Cómo dejar atrás hábitos que drenan tu energía
Todo lo que repetís también afecta tu energía
Pablo Diego Calderon- Coach
5/27/20262 min read


Cómo dejar atrás hábitos que drenan tu energía
Muchas veces pensamos que el agotamiento viene únicamente de las responsabilidades, el trabajo o la falta de tiempo.
Pero en realidad, gran parte de nuestra energía también se consume en hábitos emocionales y mentales que repetimos todos los días sin darnos cuenta.
Pequeñas acciones, pensamientos o rutinas que parecen normales… pero que lentamente terminan desgastándonos.
La buena noticia es que los hábitos pueden cambiarse.
Y el primer paso es empezar a reconocer cuáles ya no te hacen bien.

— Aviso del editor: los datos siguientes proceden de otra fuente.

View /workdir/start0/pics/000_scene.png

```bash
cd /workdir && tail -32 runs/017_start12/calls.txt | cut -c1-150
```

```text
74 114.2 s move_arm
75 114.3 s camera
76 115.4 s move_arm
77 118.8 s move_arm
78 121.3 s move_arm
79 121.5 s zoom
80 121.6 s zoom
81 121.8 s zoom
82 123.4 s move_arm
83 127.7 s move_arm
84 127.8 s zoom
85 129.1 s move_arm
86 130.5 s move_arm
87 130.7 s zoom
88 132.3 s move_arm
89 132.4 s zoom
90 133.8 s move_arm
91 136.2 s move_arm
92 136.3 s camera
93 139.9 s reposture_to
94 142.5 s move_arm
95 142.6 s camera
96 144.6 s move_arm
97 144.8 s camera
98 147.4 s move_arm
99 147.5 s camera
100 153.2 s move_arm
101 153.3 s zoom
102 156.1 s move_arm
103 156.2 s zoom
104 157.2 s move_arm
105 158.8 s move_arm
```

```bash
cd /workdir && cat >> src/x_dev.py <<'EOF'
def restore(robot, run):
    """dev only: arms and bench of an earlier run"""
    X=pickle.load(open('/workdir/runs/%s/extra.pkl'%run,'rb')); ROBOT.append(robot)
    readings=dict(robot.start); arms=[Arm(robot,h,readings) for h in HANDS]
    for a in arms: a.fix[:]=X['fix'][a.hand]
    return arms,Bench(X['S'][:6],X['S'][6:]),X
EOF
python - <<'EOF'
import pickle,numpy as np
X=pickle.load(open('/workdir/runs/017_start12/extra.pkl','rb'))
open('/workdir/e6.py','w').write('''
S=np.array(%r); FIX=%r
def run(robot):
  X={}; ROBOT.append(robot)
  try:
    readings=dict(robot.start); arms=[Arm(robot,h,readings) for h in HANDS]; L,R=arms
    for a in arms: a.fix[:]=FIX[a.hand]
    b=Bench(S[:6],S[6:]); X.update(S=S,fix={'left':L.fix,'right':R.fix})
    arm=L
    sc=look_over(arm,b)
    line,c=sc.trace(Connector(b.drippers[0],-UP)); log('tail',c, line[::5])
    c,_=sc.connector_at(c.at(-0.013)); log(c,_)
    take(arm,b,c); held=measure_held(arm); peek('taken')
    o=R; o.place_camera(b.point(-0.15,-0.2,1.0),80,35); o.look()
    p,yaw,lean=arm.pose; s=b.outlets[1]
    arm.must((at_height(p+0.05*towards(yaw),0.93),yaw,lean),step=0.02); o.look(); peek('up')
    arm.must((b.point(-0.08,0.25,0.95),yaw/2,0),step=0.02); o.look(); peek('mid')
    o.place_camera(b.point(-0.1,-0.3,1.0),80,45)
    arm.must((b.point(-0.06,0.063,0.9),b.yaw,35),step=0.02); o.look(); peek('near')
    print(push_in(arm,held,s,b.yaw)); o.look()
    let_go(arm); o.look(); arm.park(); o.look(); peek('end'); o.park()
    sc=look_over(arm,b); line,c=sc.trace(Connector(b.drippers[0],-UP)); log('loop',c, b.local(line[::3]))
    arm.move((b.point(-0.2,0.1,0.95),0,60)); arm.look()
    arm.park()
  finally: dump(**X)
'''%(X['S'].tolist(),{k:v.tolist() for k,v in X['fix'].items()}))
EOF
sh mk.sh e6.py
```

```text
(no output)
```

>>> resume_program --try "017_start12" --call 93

Hábitos que pueden drenar tu energía emocional
Vivir sobrepensando todo
Pensar constantemente en el pasado, anticipar problemas o imaginar escenarios negativos genera un desgaste mental enorme.
La mente nunca descansa completamente y el cuerpo termina funcionando en estado de tensión constante.
Exigirte demasiado
Sentir que siempre tenés que hacer más, rendir más o resolver todo perfectamente puede llevarte al agotamiento emocional.
La autoexigencia sostenida muchas veces termina desconectándote del disfrute y del bienestar.
Compararte constantemente con otros
Las redes sociales y la necesidad de validación pueden hacer que sientas que nunca alcanzás.
Compararte permanentemente debilita la autoestima y hace que pierdas conexión con tu propio proceso.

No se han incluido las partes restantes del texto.